Immediately, each coach lets you know just what it is he enjoys about the other.

The first question of Huggins asks about why the two hit if off.

Deadpan, as always, Huggins answers:

“I don’t know. I’m struggling to find something that I really like about it.”

Laughter ensues.

When Calipari takes the podium, he is asked a similar question.

His answer:

“I can’t stand Bob Huggins.”

You kind of sense they’ve put on this act before.

“Are there more similarities than differences between you two?” Huggins is asked.
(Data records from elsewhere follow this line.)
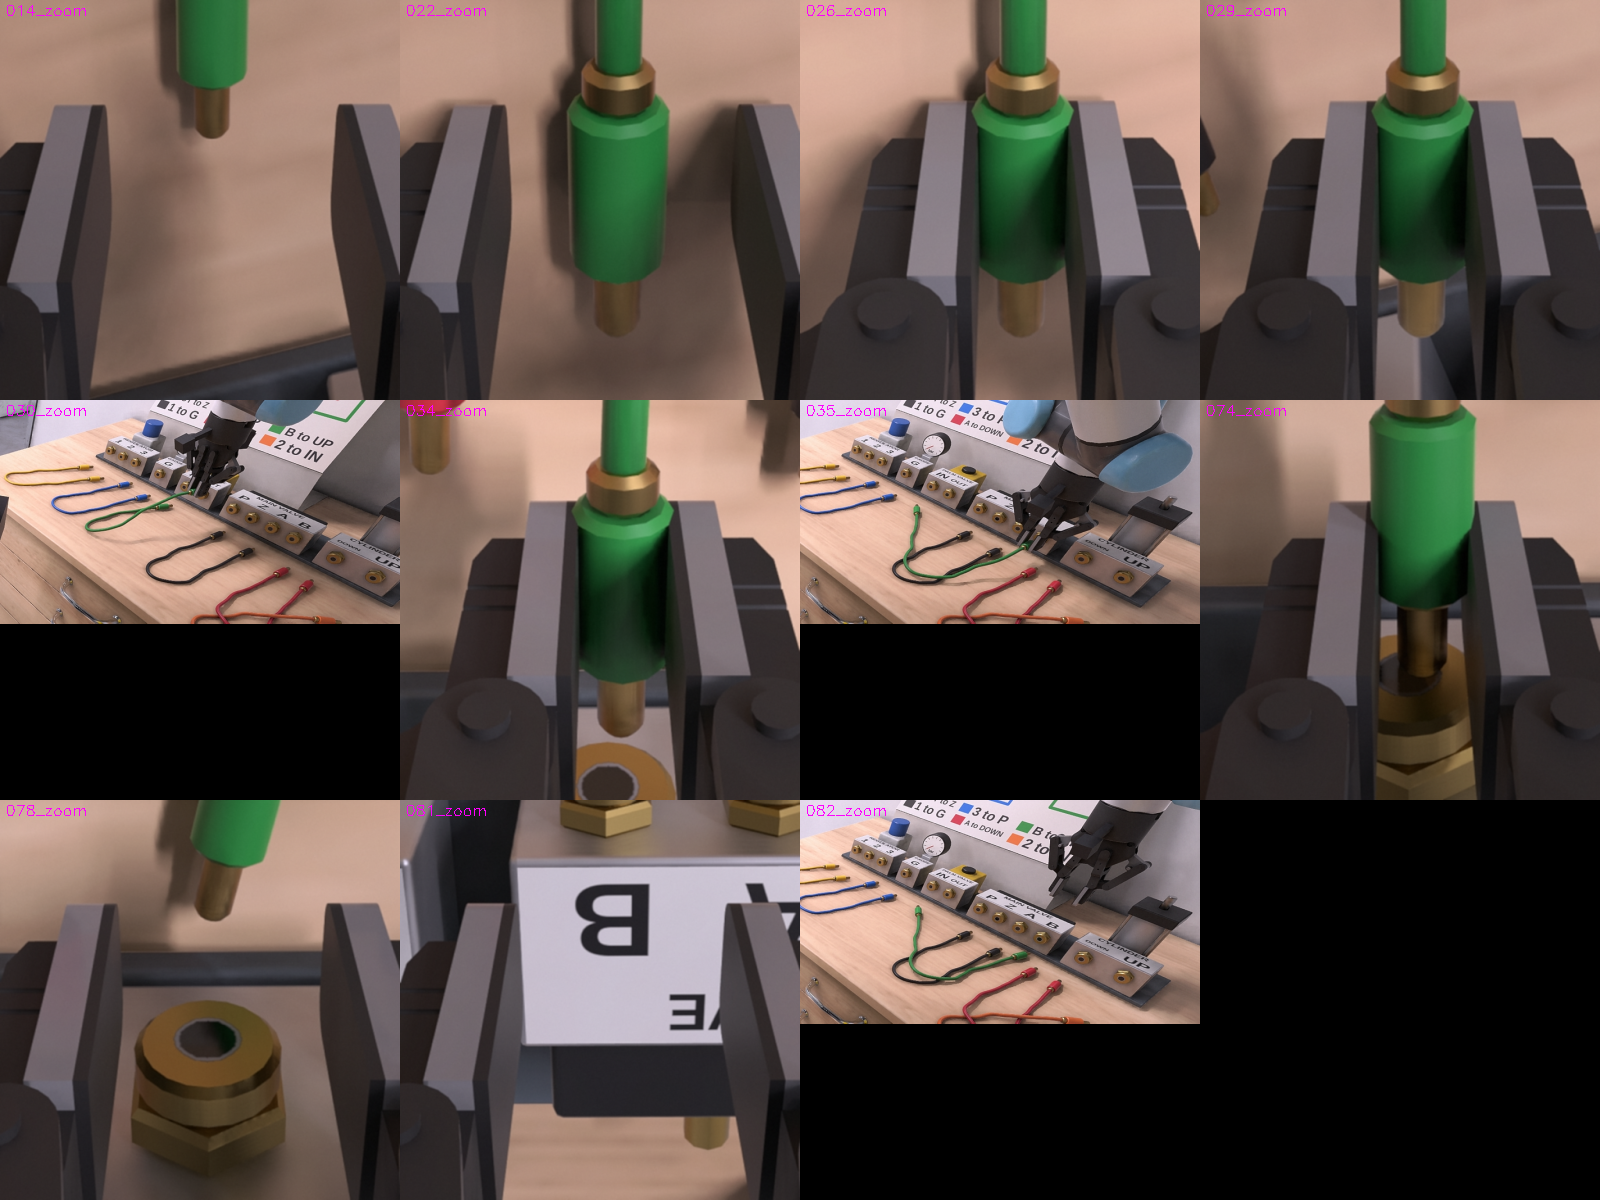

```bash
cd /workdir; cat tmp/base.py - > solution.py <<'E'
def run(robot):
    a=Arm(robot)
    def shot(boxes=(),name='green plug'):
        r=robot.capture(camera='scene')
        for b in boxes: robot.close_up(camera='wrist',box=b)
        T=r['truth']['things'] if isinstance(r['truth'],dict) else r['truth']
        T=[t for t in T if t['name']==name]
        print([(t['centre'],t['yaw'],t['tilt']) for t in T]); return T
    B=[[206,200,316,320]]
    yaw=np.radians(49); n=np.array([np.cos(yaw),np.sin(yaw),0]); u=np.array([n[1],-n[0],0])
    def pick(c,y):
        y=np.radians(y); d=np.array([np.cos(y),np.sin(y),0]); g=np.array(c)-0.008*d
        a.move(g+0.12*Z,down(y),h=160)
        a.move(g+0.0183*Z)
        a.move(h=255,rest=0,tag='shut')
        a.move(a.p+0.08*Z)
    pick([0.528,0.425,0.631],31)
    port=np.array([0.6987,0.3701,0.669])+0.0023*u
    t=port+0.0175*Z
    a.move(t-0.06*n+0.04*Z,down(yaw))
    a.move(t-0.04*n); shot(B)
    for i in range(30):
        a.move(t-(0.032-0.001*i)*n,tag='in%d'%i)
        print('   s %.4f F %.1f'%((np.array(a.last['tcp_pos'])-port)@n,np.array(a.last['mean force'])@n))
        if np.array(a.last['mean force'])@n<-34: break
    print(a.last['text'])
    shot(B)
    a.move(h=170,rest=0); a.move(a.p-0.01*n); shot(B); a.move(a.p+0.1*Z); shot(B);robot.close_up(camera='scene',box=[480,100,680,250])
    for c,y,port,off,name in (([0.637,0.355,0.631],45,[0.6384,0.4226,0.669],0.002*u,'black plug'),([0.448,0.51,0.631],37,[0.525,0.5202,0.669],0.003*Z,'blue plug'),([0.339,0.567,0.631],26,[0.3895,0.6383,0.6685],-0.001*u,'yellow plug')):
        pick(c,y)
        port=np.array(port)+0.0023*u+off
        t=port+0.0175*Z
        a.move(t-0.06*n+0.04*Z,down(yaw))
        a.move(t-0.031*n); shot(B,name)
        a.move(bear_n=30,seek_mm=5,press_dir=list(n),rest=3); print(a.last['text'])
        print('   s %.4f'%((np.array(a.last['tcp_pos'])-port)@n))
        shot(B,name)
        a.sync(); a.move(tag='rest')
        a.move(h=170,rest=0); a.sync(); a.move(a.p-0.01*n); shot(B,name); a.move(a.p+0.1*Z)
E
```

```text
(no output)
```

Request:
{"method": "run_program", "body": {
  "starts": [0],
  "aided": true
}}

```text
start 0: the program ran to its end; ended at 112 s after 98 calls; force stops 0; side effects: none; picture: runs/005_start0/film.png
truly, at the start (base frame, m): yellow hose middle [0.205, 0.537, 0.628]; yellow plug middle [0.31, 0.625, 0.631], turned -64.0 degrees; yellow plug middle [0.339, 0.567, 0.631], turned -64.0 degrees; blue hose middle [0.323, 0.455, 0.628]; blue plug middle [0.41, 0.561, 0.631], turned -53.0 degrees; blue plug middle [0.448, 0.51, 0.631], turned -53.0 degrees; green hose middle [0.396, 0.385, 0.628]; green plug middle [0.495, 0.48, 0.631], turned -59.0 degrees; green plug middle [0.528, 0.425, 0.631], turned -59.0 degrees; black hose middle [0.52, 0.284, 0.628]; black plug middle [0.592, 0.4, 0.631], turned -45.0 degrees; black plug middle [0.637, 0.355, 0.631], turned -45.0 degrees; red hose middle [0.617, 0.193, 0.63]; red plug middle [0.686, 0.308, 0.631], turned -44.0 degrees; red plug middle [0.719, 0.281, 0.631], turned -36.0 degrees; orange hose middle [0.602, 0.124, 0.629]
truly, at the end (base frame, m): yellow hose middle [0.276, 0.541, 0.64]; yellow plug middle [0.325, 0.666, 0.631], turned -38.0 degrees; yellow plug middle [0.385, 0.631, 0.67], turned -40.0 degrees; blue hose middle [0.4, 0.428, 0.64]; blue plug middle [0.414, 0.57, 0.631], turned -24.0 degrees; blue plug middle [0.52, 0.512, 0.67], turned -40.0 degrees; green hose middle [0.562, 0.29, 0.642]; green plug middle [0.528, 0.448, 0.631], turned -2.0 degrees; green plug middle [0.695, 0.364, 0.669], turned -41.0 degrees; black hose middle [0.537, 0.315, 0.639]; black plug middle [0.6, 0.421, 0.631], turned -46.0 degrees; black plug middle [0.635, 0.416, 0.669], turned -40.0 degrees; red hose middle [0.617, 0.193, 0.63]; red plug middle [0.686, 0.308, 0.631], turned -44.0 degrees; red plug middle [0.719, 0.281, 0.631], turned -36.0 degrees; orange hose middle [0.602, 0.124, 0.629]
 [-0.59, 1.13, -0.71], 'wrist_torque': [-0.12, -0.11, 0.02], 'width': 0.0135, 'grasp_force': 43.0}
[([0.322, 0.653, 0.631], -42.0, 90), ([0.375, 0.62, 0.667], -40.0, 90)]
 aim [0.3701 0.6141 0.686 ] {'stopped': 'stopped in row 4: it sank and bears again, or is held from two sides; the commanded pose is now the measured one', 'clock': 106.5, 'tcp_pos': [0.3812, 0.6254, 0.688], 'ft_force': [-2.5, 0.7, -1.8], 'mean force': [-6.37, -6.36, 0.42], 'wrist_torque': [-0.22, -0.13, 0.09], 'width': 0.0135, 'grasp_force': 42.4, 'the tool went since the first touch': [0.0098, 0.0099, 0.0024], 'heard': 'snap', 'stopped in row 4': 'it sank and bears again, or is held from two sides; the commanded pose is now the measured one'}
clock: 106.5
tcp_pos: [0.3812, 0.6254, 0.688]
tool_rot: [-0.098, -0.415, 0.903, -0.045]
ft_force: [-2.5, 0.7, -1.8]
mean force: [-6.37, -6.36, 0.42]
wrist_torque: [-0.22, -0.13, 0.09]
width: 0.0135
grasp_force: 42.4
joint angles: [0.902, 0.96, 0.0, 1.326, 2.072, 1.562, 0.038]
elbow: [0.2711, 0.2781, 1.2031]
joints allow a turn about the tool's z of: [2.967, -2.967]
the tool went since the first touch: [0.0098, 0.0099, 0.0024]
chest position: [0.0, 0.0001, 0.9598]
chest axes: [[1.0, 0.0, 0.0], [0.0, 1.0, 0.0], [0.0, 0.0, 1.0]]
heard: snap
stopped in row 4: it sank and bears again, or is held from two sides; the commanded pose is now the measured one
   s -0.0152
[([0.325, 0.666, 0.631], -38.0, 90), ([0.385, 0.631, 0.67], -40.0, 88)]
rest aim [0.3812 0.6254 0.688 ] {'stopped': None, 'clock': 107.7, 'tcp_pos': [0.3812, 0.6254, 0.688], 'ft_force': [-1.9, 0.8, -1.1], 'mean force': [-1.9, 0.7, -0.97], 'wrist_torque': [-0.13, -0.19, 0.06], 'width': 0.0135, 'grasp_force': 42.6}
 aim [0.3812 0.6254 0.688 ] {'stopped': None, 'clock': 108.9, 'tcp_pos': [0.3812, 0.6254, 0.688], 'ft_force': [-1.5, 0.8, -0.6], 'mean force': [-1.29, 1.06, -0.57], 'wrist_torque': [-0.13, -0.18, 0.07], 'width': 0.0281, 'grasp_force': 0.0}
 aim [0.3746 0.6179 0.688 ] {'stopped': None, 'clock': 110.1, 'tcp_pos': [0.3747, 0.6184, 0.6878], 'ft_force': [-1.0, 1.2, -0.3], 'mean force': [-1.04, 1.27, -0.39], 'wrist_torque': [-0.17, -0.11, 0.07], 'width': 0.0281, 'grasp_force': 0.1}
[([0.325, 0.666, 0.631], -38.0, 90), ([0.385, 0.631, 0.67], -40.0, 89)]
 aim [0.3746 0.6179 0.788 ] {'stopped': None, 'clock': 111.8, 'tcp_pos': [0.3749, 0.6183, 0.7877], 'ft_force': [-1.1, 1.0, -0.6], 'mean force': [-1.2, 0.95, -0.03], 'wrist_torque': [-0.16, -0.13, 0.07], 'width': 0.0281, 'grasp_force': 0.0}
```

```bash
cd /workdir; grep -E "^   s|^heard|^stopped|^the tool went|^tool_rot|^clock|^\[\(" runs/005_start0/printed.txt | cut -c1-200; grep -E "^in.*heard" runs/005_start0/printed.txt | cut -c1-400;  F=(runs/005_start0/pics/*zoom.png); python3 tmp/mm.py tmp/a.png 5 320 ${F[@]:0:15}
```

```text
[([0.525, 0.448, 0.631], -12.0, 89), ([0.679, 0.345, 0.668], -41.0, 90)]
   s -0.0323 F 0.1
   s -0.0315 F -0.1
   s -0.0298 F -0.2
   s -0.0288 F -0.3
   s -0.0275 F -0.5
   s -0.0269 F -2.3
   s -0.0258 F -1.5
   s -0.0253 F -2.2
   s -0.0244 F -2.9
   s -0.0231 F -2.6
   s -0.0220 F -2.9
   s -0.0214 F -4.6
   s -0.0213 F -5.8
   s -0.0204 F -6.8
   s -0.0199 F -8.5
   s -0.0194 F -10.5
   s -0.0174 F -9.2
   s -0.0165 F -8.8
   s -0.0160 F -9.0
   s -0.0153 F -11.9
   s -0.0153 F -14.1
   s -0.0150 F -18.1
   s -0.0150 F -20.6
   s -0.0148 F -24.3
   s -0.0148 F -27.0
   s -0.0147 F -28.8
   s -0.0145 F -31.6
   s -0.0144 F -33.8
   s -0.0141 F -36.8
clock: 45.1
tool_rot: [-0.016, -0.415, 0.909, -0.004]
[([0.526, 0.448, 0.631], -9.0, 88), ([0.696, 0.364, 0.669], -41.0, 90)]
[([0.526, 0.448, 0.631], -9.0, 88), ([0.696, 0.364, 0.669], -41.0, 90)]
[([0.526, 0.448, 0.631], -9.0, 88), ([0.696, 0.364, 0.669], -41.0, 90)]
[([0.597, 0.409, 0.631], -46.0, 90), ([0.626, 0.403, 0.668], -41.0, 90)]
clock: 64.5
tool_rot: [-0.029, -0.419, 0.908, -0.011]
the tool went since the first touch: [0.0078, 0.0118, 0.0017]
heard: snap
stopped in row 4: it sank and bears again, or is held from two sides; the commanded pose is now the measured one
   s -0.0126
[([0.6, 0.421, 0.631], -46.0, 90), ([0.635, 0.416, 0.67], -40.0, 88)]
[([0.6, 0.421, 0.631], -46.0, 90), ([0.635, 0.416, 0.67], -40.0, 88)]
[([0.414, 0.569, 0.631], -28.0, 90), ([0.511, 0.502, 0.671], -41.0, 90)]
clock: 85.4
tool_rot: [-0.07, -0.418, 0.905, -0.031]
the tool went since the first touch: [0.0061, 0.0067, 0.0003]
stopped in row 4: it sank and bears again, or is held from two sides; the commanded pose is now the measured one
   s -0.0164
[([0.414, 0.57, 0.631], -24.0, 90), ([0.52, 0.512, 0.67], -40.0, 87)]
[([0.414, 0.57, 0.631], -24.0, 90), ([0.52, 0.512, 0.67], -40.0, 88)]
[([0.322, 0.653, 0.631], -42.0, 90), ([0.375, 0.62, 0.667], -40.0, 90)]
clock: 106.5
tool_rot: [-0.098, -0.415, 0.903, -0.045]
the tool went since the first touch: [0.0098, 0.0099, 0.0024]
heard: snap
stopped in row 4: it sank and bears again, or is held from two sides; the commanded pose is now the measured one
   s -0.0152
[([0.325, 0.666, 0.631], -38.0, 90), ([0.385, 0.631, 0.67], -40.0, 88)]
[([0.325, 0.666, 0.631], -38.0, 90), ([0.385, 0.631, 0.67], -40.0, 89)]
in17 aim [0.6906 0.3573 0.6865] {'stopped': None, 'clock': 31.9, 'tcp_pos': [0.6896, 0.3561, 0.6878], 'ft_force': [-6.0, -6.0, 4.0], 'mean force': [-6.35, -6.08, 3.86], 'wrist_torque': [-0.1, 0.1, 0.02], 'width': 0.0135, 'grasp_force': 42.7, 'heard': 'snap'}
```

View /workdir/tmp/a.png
“No. He dresses; I choose not to. He buys expensive suits; mine stay in the closet.”

More laughter.

You have to go back to the roots of their relationship, back even before the coaching days.

“I think what Cal and I have is from the time we were young there was a great passion for this game,” Huggins said. “You know, John was the ultimate camp guy. He was at Five-Star. He was at all the camps and just loved being around the game. I kind of grew up in the gym, my dad being a high school basketball coach, and so I spent countless hours in the gym.”

“We’re from the same neck of the woods,” Calipari said. “I remember him when he was at Walsh College. I remember him even before that when he’d come to the Pitt fieldhouse in the old day. No one got booed like Bob. I’m not even sure he was allowed in Duquesne’s building because he screamed at B.B. Flenory very hard one game, if I remember right.”

What brought them together was a player at West Virginia named Joe Fryz, who had played in high school with Calipari.

“I’ve just followed his career,” Calipari said. “I can remember him at Walsh when he was getting it done, and I can remember him at camps, going up to him. I was still a counselor, and talking to him. And our paths have crossed, and obviously we’ve stayed friends, and in this profession that’s not easy.”

Indeed, it isn’t, for these are competitive men, who even when they aren’t playing each other, often are recruiting against each other. There are always reasons to go off in different directions, reasons for grudges to develop.

But they haven’t with Huggins and Calipari.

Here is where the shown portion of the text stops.